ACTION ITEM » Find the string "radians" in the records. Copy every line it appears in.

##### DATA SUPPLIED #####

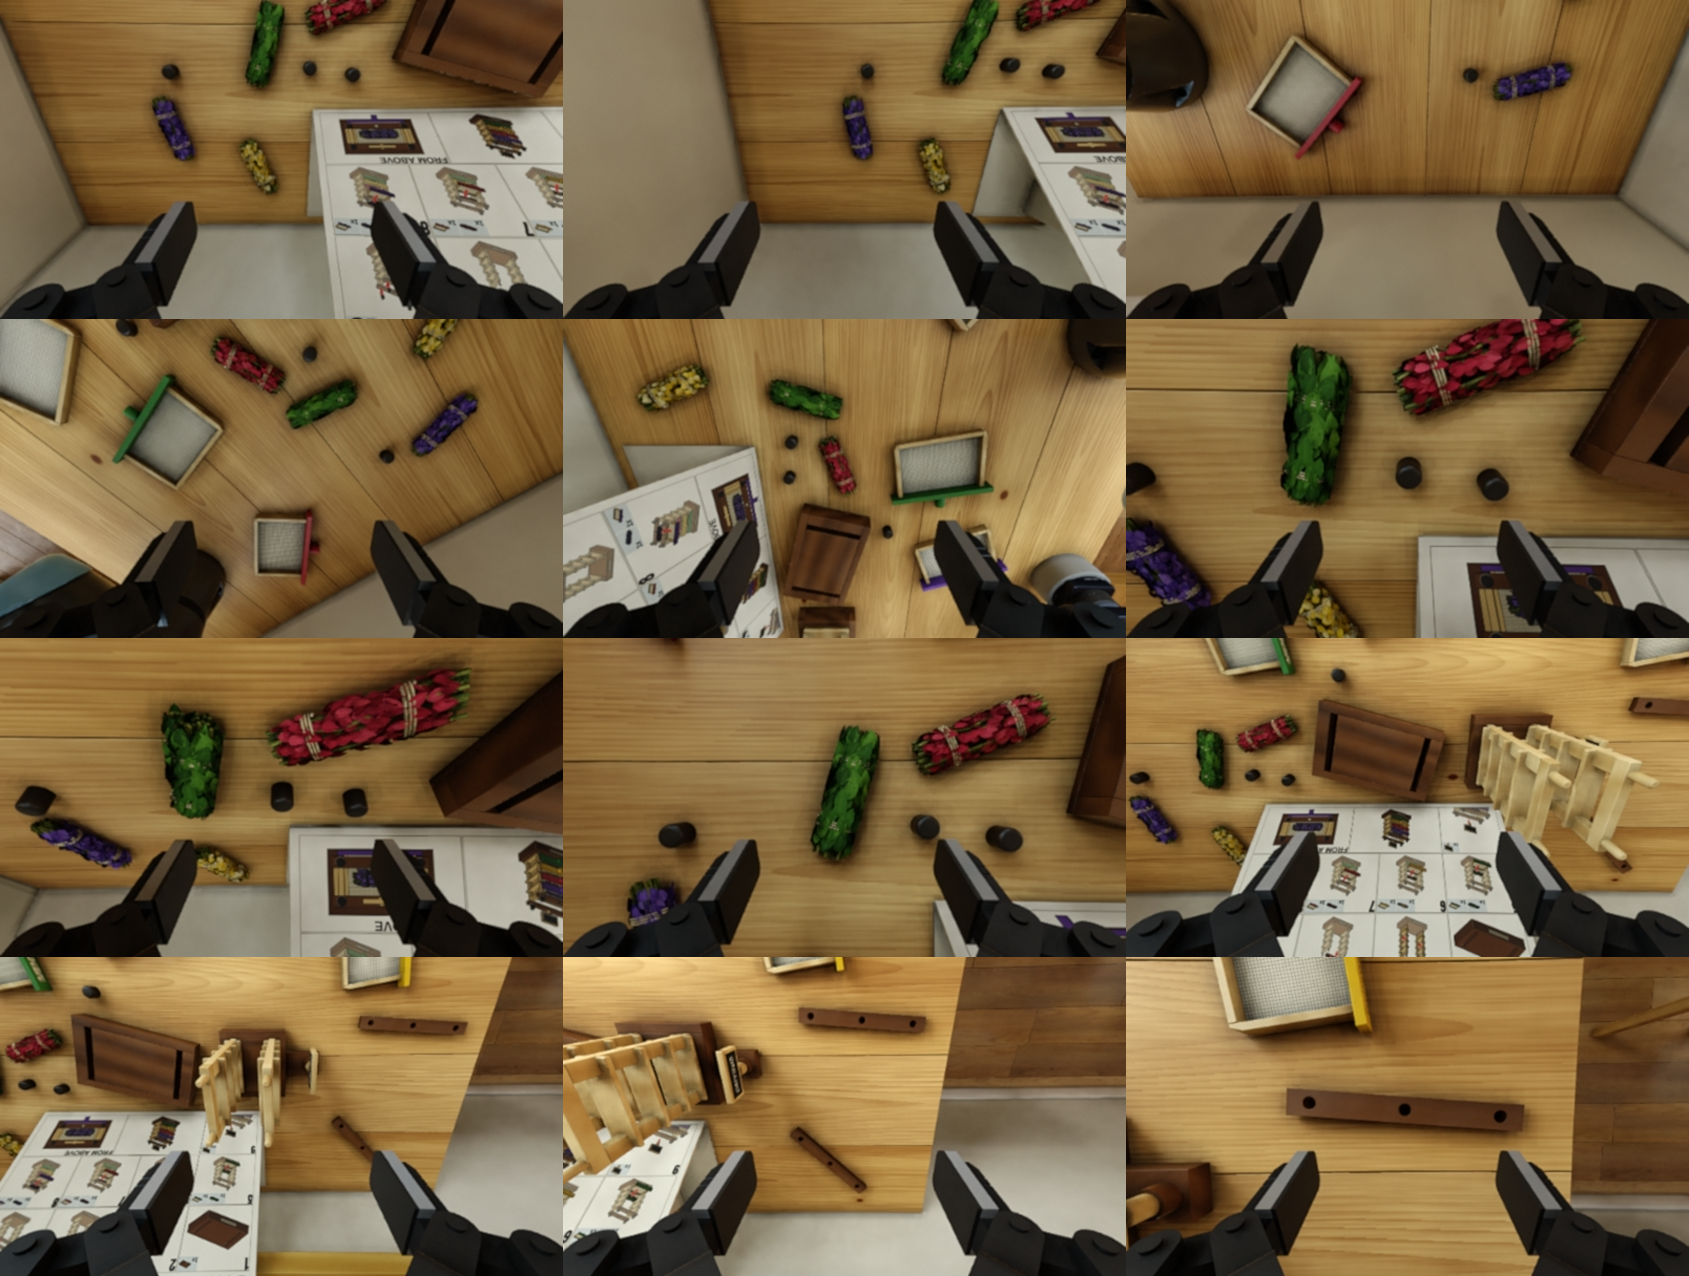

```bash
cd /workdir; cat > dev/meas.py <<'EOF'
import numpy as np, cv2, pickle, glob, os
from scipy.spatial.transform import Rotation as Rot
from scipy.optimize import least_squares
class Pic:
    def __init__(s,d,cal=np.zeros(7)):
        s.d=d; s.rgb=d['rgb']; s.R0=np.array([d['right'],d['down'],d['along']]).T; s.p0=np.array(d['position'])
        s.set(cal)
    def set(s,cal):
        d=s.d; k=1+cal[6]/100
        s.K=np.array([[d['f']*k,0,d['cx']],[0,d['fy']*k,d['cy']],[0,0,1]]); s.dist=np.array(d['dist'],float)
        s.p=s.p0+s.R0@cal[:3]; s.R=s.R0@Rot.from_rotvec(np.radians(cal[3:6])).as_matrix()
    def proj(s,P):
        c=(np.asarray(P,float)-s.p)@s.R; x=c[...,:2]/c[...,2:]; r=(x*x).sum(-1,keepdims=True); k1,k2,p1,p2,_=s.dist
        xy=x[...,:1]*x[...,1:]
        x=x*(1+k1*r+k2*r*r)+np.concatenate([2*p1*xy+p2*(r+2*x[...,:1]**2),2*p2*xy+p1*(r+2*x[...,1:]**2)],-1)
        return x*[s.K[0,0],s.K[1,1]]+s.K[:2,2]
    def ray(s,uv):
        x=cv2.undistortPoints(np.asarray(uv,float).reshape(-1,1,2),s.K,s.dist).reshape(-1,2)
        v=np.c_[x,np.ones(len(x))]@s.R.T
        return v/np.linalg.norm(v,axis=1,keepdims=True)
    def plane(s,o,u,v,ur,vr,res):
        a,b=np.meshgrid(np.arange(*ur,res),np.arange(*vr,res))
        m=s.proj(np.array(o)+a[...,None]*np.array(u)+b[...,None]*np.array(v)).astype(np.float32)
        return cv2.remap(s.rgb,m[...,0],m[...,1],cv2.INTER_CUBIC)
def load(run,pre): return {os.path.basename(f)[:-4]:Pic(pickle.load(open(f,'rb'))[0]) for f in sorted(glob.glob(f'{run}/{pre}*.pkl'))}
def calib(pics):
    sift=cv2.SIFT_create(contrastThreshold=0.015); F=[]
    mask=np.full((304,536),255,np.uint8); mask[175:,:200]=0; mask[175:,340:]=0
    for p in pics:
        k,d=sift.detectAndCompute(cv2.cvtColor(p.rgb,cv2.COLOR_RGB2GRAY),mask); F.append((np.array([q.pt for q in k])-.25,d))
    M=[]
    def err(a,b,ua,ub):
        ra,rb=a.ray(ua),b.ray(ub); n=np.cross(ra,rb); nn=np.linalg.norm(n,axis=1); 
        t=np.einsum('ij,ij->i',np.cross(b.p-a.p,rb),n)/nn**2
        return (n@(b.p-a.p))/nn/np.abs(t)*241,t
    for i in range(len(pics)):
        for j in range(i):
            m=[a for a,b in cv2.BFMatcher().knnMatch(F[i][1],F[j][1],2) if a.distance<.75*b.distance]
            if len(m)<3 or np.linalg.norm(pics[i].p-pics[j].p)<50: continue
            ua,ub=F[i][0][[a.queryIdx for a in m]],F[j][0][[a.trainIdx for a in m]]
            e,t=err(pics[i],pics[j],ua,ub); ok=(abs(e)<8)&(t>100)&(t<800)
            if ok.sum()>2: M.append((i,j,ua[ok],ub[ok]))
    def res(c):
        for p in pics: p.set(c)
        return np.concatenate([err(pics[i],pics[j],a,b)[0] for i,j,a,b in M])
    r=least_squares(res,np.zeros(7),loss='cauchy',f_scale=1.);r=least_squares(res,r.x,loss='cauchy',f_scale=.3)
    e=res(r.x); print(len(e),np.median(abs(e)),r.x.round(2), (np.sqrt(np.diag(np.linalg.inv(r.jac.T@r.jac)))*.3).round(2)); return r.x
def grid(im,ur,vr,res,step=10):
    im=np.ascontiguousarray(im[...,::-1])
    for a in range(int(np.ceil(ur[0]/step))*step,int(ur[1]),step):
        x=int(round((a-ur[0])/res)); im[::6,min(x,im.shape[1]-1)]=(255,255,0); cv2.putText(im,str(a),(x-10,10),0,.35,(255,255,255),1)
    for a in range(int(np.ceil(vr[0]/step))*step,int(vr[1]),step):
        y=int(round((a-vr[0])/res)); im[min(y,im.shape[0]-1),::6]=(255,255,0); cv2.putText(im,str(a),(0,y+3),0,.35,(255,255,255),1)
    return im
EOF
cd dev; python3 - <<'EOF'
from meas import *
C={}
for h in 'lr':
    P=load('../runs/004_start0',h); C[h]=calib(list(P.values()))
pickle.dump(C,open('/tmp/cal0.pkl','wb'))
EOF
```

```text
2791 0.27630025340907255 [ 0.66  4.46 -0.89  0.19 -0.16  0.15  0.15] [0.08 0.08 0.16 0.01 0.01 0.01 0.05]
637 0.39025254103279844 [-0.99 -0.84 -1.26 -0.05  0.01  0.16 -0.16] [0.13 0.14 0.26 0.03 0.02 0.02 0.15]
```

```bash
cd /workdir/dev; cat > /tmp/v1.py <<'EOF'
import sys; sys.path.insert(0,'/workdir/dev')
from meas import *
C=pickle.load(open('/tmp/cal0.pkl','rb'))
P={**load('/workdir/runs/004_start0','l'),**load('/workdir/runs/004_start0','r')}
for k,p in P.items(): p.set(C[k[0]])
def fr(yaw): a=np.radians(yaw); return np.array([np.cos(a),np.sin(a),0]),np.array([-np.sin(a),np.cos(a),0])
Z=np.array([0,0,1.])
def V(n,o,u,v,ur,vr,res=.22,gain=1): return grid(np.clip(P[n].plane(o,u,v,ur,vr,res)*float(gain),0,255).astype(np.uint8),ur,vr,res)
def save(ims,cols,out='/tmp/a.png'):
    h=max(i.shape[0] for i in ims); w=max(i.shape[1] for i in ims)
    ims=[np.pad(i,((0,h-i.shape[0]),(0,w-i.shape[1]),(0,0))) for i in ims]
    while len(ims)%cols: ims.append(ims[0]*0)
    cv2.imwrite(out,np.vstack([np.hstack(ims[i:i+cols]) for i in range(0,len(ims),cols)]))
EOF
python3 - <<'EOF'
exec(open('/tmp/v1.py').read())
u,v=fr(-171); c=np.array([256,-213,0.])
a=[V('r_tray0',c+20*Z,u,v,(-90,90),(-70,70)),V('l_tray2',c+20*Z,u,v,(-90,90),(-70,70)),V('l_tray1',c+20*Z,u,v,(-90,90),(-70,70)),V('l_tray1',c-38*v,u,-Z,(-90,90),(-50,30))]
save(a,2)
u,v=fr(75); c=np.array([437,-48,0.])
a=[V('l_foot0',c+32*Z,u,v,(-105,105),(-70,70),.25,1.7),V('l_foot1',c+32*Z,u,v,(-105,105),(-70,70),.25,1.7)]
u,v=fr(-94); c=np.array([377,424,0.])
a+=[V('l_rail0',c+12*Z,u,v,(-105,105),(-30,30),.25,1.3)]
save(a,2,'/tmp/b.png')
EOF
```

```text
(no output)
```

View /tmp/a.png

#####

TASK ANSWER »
        s.p=s.p0+s.R0@cal[:3]; s.R=s.R0@Rot.from_rotvec(np.radians(cal[3:6])).as_matrix()
def fr(yaw): a=np.radians(yaw); return np.array([np.cos(a),np.sin(a),0]),np.array([-np.sin(a),np.cos(a),0])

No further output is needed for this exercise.